Listed Building – Grade I
- Designated: 19 April 1961
- Reference no.: 1056928

= Wigborough Manor House =

Wigborough Manor House is a manor house in South Petherton, Somerset, England. It was partly built in 1585, although it was never completed to the original designs and was subsequently modified. It has been designated as a Grade I listed building.
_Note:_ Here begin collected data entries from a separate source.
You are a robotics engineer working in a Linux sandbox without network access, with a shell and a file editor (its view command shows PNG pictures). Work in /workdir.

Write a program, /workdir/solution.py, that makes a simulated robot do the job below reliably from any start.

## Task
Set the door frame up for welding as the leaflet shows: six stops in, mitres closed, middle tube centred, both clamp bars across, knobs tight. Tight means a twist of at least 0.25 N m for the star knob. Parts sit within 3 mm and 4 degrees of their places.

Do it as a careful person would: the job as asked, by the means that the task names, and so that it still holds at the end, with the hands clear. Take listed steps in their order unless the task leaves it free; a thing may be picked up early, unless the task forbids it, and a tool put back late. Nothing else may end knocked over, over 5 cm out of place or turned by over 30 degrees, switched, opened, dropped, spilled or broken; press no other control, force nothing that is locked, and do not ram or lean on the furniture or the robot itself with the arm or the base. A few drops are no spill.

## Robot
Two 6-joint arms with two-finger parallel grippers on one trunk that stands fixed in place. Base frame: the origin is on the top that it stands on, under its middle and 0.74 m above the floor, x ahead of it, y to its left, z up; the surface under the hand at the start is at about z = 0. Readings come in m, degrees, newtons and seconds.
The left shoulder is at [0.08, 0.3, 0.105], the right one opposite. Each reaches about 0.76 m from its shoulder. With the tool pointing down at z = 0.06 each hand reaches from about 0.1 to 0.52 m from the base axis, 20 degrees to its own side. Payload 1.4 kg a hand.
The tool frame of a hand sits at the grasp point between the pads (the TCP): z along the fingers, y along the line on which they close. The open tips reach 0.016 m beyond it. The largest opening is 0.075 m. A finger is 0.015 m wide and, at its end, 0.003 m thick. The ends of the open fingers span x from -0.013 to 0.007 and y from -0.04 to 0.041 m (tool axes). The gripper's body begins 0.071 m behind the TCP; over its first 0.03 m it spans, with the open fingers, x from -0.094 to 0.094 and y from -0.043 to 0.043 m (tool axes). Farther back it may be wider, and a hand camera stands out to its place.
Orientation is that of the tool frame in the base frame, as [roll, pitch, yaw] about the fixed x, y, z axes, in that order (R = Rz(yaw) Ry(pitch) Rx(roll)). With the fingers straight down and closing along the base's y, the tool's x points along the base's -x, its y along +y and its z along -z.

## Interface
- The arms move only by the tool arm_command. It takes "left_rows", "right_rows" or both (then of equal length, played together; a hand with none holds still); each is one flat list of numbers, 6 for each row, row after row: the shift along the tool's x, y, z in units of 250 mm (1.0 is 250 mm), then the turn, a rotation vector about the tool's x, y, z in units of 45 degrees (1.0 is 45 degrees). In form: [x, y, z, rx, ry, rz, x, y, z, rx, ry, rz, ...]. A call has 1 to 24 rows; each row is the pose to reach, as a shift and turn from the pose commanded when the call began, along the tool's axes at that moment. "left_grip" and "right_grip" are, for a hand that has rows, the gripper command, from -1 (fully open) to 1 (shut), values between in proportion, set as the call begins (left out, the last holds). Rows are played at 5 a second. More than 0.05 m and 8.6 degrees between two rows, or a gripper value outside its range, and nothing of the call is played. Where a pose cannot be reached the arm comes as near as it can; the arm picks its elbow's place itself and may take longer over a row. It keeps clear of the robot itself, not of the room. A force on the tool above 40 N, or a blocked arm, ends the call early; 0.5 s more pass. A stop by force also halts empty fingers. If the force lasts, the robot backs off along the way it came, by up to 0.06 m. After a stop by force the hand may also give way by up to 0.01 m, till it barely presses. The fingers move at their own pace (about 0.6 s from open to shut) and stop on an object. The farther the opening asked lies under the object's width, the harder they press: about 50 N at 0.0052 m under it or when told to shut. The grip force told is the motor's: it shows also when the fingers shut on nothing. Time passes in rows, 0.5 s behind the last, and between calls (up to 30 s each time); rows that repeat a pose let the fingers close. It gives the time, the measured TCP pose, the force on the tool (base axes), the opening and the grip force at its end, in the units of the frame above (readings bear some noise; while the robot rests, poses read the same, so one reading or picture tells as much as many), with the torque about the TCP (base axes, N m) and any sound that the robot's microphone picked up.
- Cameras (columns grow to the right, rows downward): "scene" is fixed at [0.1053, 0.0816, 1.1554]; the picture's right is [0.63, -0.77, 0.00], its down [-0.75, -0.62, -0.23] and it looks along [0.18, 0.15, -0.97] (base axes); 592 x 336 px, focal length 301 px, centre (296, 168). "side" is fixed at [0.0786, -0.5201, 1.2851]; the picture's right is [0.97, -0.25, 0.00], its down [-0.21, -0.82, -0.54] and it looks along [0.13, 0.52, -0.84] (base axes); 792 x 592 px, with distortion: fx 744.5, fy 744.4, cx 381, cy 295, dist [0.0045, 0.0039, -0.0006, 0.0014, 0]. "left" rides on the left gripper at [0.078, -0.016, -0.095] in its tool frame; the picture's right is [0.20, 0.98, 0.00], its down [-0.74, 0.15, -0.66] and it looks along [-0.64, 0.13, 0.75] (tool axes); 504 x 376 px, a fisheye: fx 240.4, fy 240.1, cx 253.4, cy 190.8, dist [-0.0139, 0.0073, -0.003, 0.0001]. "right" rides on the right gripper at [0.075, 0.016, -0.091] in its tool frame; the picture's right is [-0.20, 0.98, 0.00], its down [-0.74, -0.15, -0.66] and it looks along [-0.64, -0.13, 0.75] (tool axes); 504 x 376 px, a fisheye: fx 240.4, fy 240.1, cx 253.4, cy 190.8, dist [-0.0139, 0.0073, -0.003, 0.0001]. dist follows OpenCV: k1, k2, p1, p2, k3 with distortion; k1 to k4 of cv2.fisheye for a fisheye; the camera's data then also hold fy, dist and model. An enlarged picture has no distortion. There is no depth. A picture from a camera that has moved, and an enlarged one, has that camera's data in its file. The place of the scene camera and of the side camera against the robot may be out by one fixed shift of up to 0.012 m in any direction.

The estate was shared by members of the Brome Family from 1581 to 1615, when it passed to the family of Hele of Flete, who held it for most of the 17th century.

The house is built of local hamstone with Welsh slate roofs. The core the house consists of a screens passage with a gallery above it. When the house was built, there was a projecting garderobe turret; however, this has since been removed. Dendochronology of the wood forming the tie-beam and collar-beam trusses of the roof has shown that a construction date of 1585 is more likely than the previous estimates, which suggested an earlier date.

A two-storey house in the grounds was originally a brewhouse or dairy. It was built in the 19th century. There is also a former coach house from the 18th century. The cider house includes cellars and a loft. There are also various barns and stables, part of which dates from 1765. The boundary wall has sections which date from the 16th century; however, much of it was rebuilt in the 18th and 19th centuries.

The Vaux Park Polo Club has its headquarters at Wigborough Manor.